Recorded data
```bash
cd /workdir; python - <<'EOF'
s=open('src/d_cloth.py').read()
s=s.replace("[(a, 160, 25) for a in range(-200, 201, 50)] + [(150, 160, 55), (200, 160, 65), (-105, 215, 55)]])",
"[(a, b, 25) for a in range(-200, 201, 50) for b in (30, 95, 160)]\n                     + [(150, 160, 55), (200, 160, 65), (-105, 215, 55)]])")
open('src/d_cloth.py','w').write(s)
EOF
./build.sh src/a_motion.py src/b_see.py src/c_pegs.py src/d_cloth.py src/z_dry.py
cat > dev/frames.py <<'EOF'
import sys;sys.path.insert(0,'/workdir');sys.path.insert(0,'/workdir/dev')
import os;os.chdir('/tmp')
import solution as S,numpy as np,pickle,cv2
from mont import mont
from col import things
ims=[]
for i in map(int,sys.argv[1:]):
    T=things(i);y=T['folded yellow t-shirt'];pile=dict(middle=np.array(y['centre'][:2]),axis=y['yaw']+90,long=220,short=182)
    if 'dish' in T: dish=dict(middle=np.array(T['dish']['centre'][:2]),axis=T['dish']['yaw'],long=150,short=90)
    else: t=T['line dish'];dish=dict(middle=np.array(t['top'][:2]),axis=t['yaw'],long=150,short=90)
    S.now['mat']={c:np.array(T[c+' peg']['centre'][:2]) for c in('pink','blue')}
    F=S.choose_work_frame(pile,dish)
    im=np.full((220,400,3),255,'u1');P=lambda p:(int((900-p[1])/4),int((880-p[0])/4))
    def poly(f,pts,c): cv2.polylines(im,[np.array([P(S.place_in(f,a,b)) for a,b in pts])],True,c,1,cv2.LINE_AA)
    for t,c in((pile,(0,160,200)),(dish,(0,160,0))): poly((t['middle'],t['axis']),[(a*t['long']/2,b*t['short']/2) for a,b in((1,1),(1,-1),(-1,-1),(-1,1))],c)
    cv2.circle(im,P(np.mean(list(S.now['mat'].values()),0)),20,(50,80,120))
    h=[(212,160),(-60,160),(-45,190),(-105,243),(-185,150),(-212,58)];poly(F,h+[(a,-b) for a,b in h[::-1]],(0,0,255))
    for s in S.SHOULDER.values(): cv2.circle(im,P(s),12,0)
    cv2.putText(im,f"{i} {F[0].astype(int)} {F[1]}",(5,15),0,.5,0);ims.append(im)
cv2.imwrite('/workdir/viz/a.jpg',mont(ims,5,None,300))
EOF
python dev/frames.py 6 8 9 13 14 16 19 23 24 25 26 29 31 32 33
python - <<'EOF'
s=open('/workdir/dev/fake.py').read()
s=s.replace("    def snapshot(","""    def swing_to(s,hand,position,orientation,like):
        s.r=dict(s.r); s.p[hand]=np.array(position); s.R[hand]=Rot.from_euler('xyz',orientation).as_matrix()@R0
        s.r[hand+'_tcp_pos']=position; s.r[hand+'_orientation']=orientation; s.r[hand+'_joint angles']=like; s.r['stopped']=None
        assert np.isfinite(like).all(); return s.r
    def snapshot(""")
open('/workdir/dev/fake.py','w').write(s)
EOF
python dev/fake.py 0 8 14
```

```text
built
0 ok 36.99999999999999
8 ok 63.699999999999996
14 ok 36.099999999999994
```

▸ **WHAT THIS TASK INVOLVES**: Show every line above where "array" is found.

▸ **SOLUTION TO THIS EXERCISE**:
    T=things(i);y=T['folded yellow t-shirt'];pile=dict(middle=np.array(y['centre'][:2]),axis=y['yaw']+90,long=220,short=182)
    if 'dish' in T: dish=dict(middle=np.array(T['dish']['centre'][:2]),axis=T['dish']['yaw'],long=150,short=90)
    else: t=T['line dish'];dish=dict(middle=np.array(t['top'][:2]),axis=t['yaw'],long=150,short=90)
    S.now['mat']={c:np.array(T[c+' peg']['centre'][:2]) for c in('pink','blue')}
    def poly(f,pts,c): cv2.polylines(im,[np.array([P(S.place_in(f,a,b)) for a,b in pts])],True,c,1,cv2.LINE_AA)
        s.r=dict(s.r); s.p[hand]=np.array(position); s.R[hand]=Rot.from_euler('xyz',orientation).as_matrix()@R0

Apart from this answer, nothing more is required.